24 Eylül 2017 00:36

Değinmeler

'Gündüz geceye, gece gündüze karışıyor. Bir saat ayarlamasıyla yaptılar bunu. Şimdi kimse düzeltmiyor durumu. Karanlığı aydınlığa çevirmeyelim diye.'

Paylaş

Adnan ÖZYALÇINER

SUSKUNLUK

Gündüz geceyi, gece gündüzü bitiriyor. Güneş parlıyor, ay ışıldıyor. Ne günaydın, ne iyi geceler. Suskunluk. Uzayıp giden...

DÖNGÜ

Her gün, ıssız bir suskunluk içinde bekliyoruz. Beklediğimiz bir otobüs, bir metro, bir metrobüs, bir vapur, bir tren, bir uçak, hangisi olursa olsun, bizi bir yere bırakıyor. Bilir bilmez indiğimiz ya da indirildiğimiz yerde yeniden onlardan birini beklemeye başlıyoruz. Genelde bindiğimiz yere döndürülüyoruz. Yeniden indiğimiz ya da indirildiğimiz yere döndürülmeyi beklemek üzere...

GÖRÜNMEYEN

Önümüz sıra bir şeyler olup bitiyor, ardımızda bıraktığımız akıp gitmiş şeyler var. İki yöne de baktığımızda köreliyoruz. Arkada bıraktıklarımız çoktan karanlığa gömüldüğünden görüntü vermiyor. Önümüz aydınlık. Göz kamaştırıcı bir aydınlık içinde olduğundan orada da görüntü yok. 

‘KİRLENMİŞ KAĞITLAR’

Kağıtlar ne kadar kirlense, ne kadar kirletilse onca artıyor aydınlık. Karanlıktan aydınlığa.

UYAN ARTIK

Dosyaları karıştırırken Sennur’un (Sezer) kağıtlarının arasında ‘Ninni’ adlı bir şiirini buldum. Oğlu Ahmet’e yazılmış. Uyumasını değil uyanmasını isteyen bir şiir:

Ninni
Eridi eriyecek gecenin sisi
Duyulunca ilk horoz sesi
Uyursan kim büyütür çimeni
Uyan Ahmet uyan ninni

Yağmursuz yeşermez buğday
Boy atmaz pirinç
Allanmaz elma
Diş kamaştıran uykunla
Bizi aç bırakma

Diz boyu dikeni kim yolacak
Kim getirecek aydınlığı cama
Uyudun sarardı yapraklar
Uyan Ahmet uyan bahar olacak

Diyorum ki Ahmet’e değil de bize yazılmış bu şiir. Hepimize. Uyanın artık diyerek...

BUGÜN DE ÖYLE

Eskiden gazetelerle basımevlerinin yer aldığı Babıâli yokuşu dik bir yokuştur. Oradan geçmiş gazetecilerle yazarların, yokuşun eğimine uymaktan, sırtları eğiktir. Eğdirilmişlerdir. Bugün de böyle değil mi?
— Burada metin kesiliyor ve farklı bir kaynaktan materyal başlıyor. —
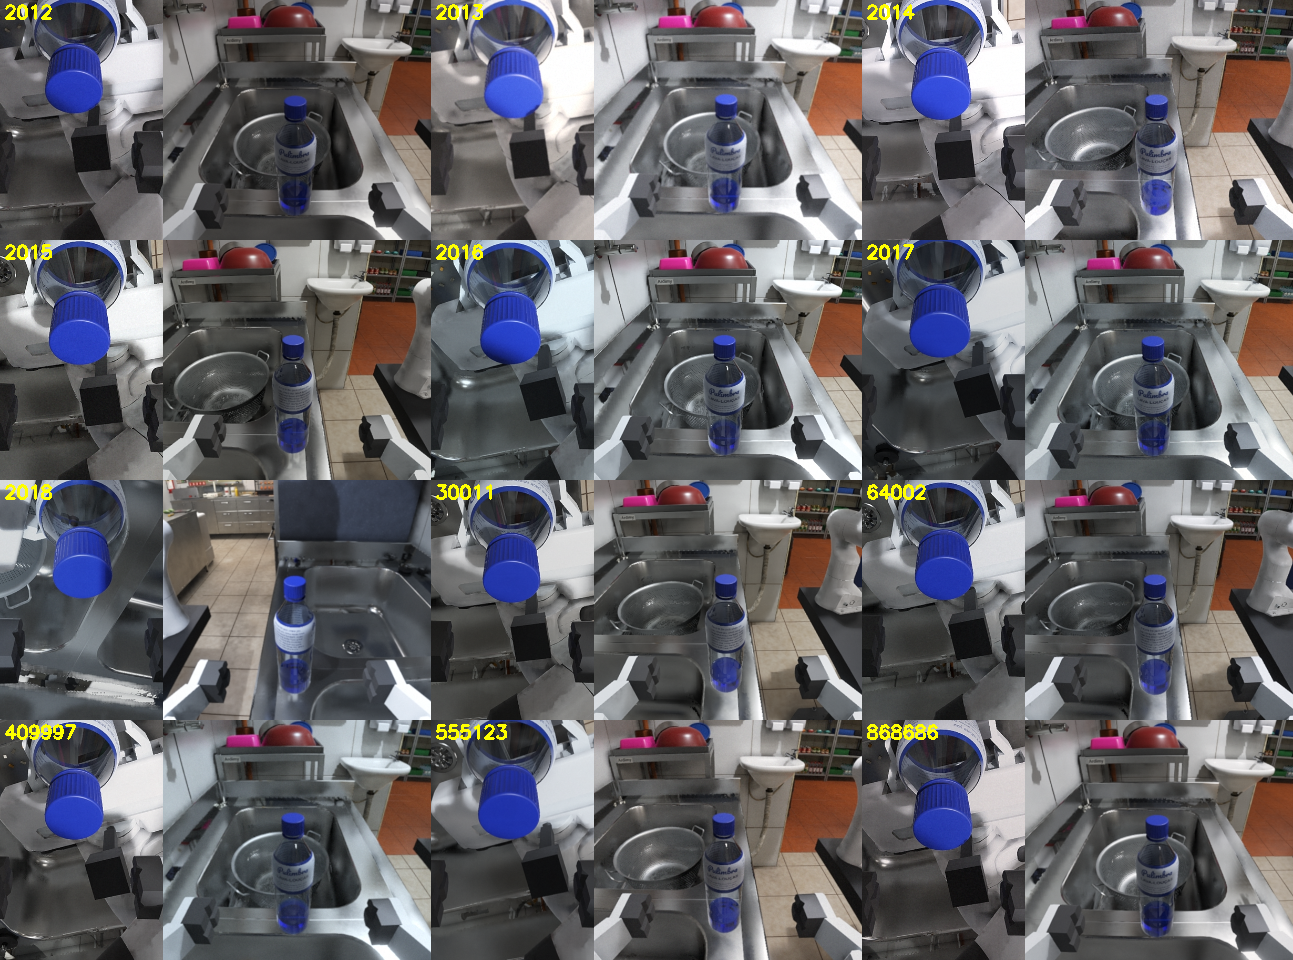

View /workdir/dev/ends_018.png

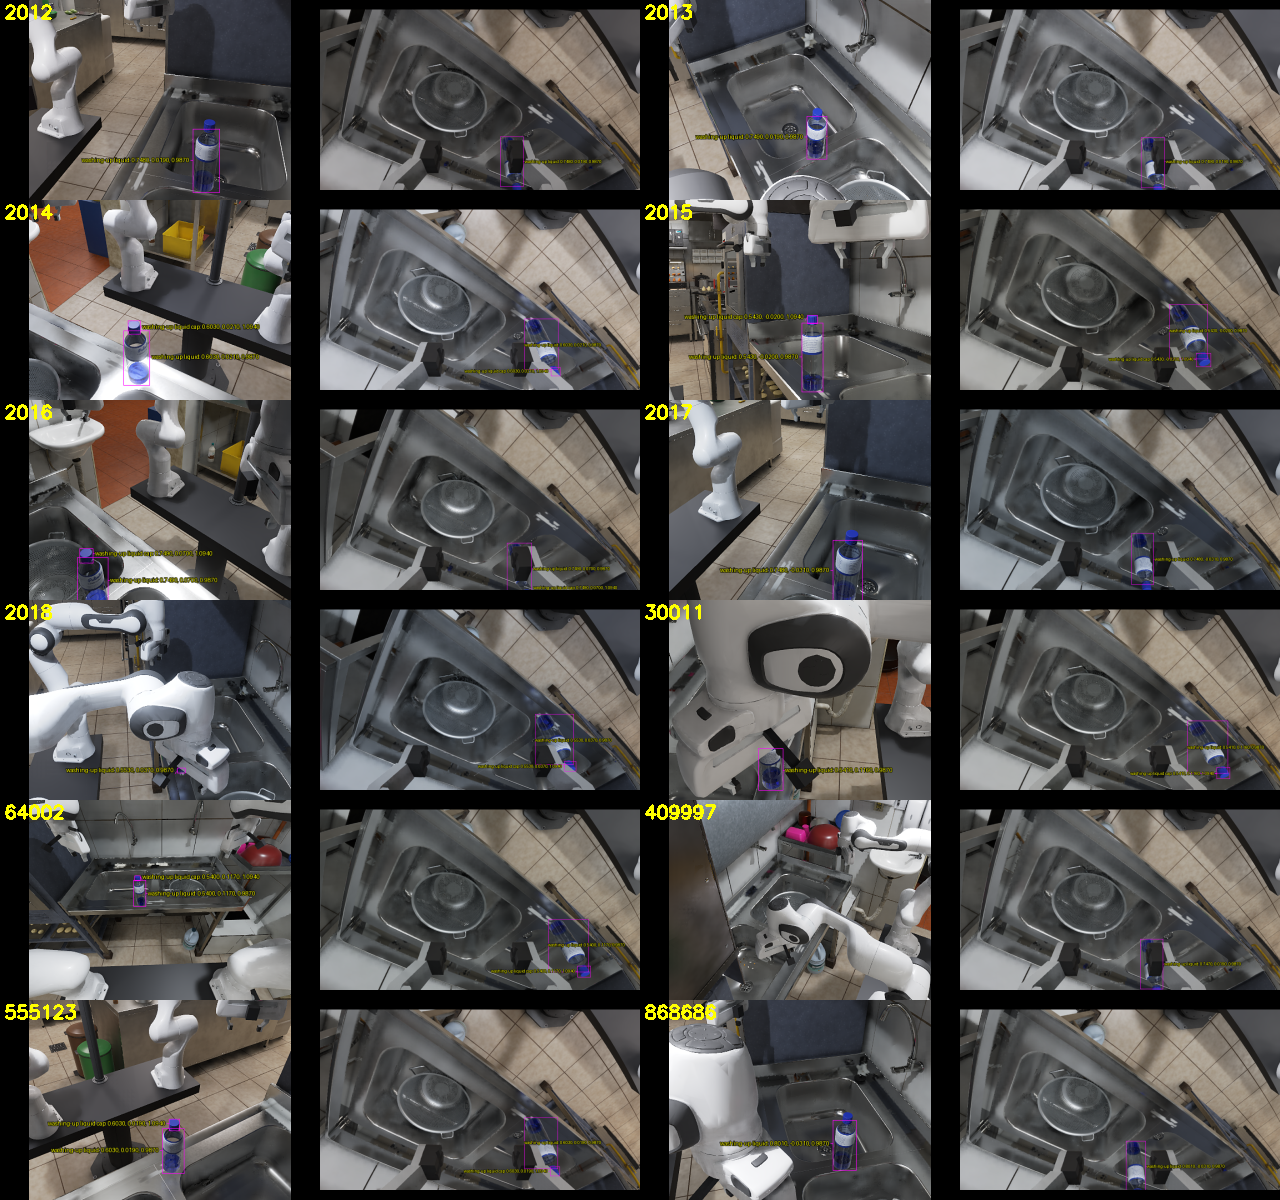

KARANLIĞI AYDINLIĞA ÇEVİRMEK

Gündüz geceye, gece gündüze karışıyor. Bir saat ayarlamasıyla yaptılar bunu. Şimdi kimse düzeltmiyor durumu. Karanlığı aydınlığa çevirmeyelim diye.

ŞİMDİLİK

Çürüyen bir şey var. Kokuşan. Herkesin gördüğü, duyduğu bir şey. Bilmezlikten gelerek. Şimdilik. 

ORTA YERDE

Düzlükteyiz. Dünyanın dümdüz olduğunu düşündüren bir düzlükte. Hangi yöne gidersek gidelim aynı düzlük. Sınırsız uzayıp giden. O yüzden midir düzlüğün ortasında bir başımıza orta yerde kalışımız? Kıpırdamadan / kıpırdayamadan.

YÜZLEŞME

Sırt sırta yaşadığımızdan ağlayınca ağladığımızdan, acılardan mı neden, güldüğümüzde, sevinç değilse neden, yüzümüzün sarardığında, hastalıklardan mı, baskılardan mı neden, yaşananların, yaşatılanların utancından olmalı yüzümüz kızardığında kimsenin haberi olmuyor. Kimse kimsenin yüzüne bakmadığından / bakamadığından. Yüzleşmediğinden / yüzleşemediğinden.

DÖNÜŞMEK

Işık karanlığı saklıyor. Gün geceyi. Saklambaç oynayan iki kardeş örneği. Bir o, bir öteki sobeliyor birbirini. Sırayla, arka arkaya. Sonuçta ne karanlık, ne aydınlık değişmiyor; dönüşmüyor hiçbiri.

ÖNCEKİ HABER

Eşit ve özgür bir hayat için… Bu yasalar böyle geçmez!

SONRAKİ HABER

Taşınma telaşı

Sefer Selvi Karikatürleri
Evrensel Gazetesi Birinci Sayfa
Evrensel Ege Sayfaları
EVRENSEL EGE

Ege'den daha fazla haber, röportaj, mektup, analiz ve köşe yazısı...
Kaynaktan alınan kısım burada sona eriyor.